Another three hundred-some Palatines make it to the Carolinas.
The Germans are employed initially in the production of naval stores along the Hudson River near Peekskill.
Settlement on the east side (East Camp) of the Hudson River is accomplished as a result of Governor Hunter's negotiations with Robert Livingston, who owns Livingston Manor in what is now Columbia County, New York. (This is not the town now known as Livingston Manor on the west side of the Hudson River).
Livingston is anxious to have his lands developed.
The Livingstons will benefit for many years from the revenues they receive as a result of this business venture.
West Camp, on the other hand, is located on land the Crown had recently "repossessed" as an "extravagant grant."
Pastors from both Lutheran and Reformed churches will quickly begin to serve the camps and create extensive records of these early settlers long before the state of New York is established or keeps records.

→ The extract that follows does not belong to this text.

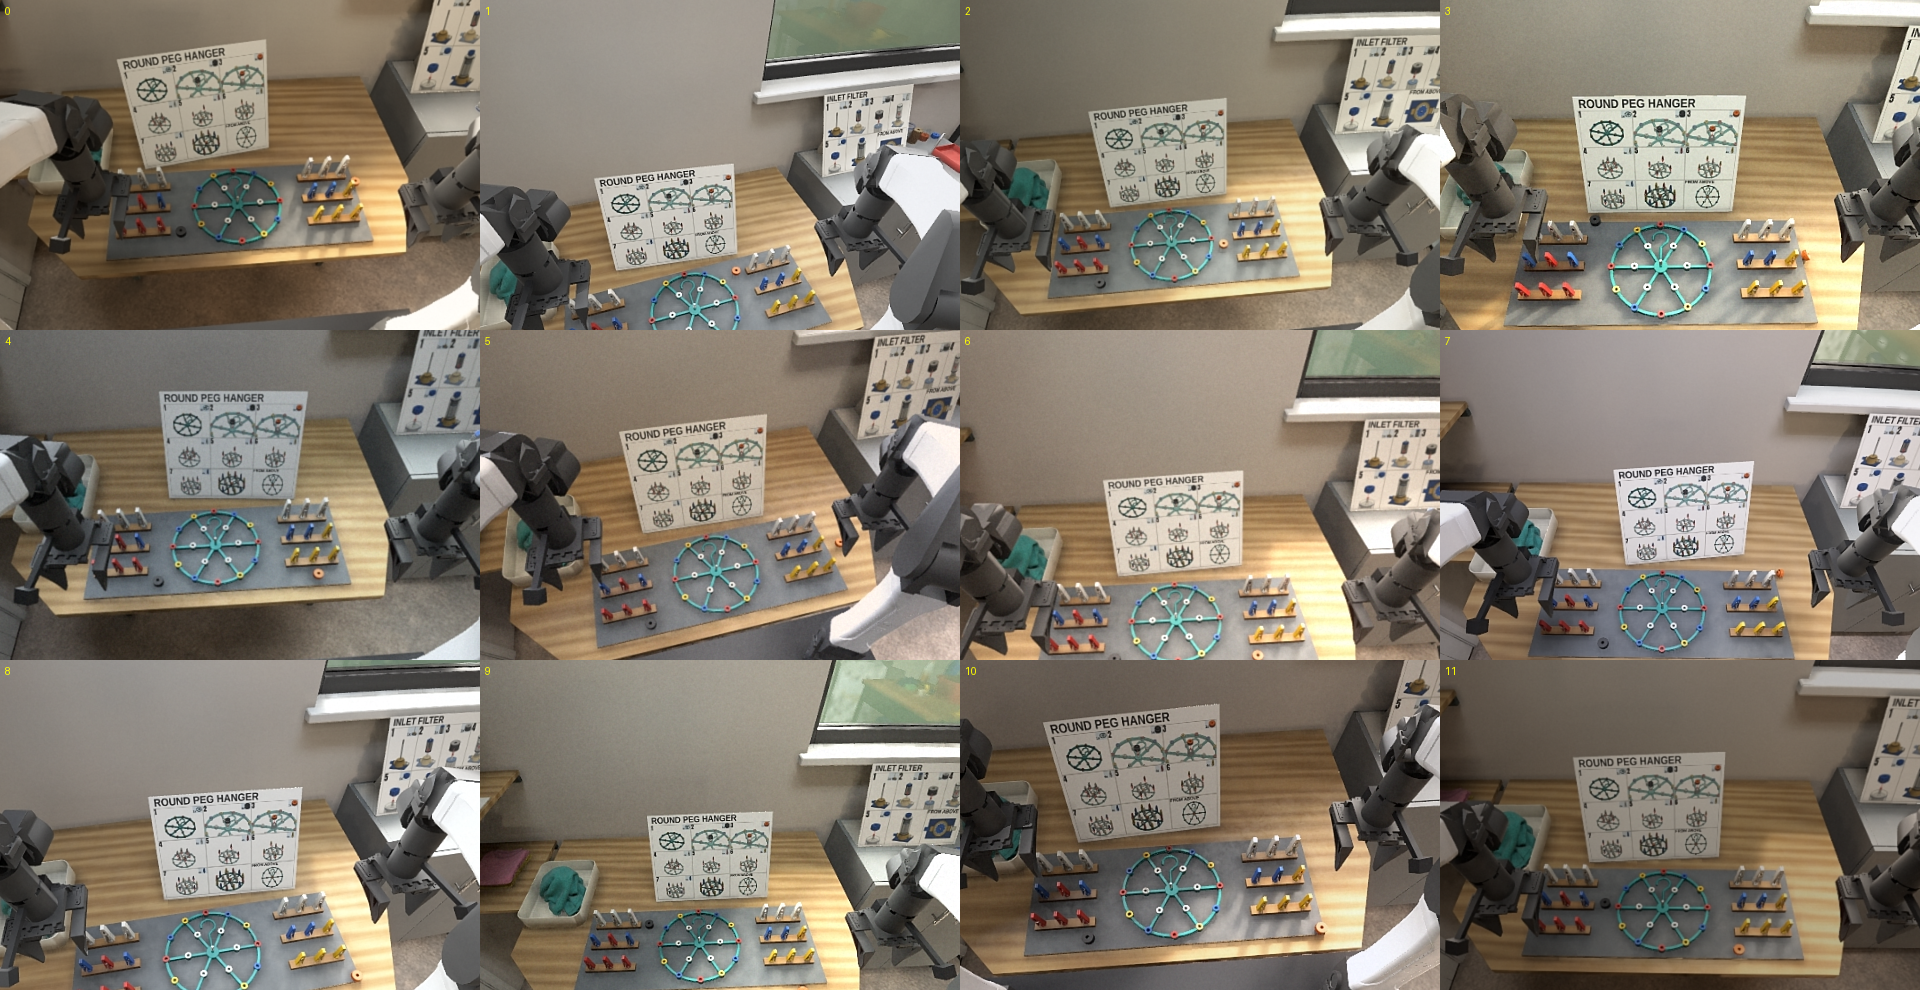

The Graffenrieds, a well-to-do patrician family, had originally established themselves in the neighborhood of Bern at the time of the founding of the city on the Aar river in 1191 by Berchtold V, Duke of Zaringen.
Christoph von Graffenried was born November 15, 1661 at the family home, Schloss Worb, in Worb, in the German-speaking part of the Canton of Bern in Switzerland, the eldest son of Anton von Graffenried (1639–1730) and Katarina Jenner (?-1669).
Graffenried on April 25th, 1684, had married Regina Tscharner (1665–1731), who also comes from an accomplished and respected family, her father, Beat Lewis Tscharner, having been a member of the Assembly and her grandfather, Samuel Tscharner, having been Governor and later Mayor of Chillon.
Regina and Christoph have four sons and seven daughters.
He had in 1702 acquired the position as bailiff of Yverdon.
Graffenried had met Franz Ludwig Michel, who had discovered silver mines in Virginia and owns land in the New World.
Telling Graffenried what glorious places North Carolina and Virginia are, he has advised him to move to North Carolina.
With the idea of paying off his debts and making money on the cheap land in North Carolina, Graffenried had left his debts to his father and secretly departed for London so that he could see this New World.
When in London, Graffenried had met with John Lawson, the Surveyor General of North Carolina, who is publishing a book entitled A Voyage to Carolina.
Lawson had promised to show Graffenried and his settlers a perfect place to establish a community.
Graffenried had in 1709 met with the Lords Proprietors of Carolina, who have granted to him ten thousand acres (forty square kilometers ) on the Neuse and Cape Fear Rivers.
They also have given him the title Baron of Bernberg, after the settlement he is supposed to found.
Consequently, Graffenried had gathered a group of Germans from the Palatine region and Swiss immigrants who have faced hardships in their own countries and want to start over in North Carolina.
He sails in 1710 to North Carolina.
On the sea, the settlers had been attacked by French privateers, who had stripped them of everything they brought.
Once in the New World, the settlers had sold everything that remained, except the clothes on their backs.
John Lawson had taken them to a site at the junction of the Trent and Neuse Rivers, which they name New Bern.
The first season, the settler's crops do not do well.
Graffenried returns to Europe to get supplies and additional settlers.
He returns to the colony unscathed.
Graffenried had ordered that the layout of the town was made into the shape of a cross, although the town is not in the shape today due to growth of the town and towns surrounding it.
In addition to a lack of food and supplies, there is great tension between the settlers and the Tuscarora of the Neuse River region.
Unknown to the settlers, their new settlement is on the site of an old Tuscarora village.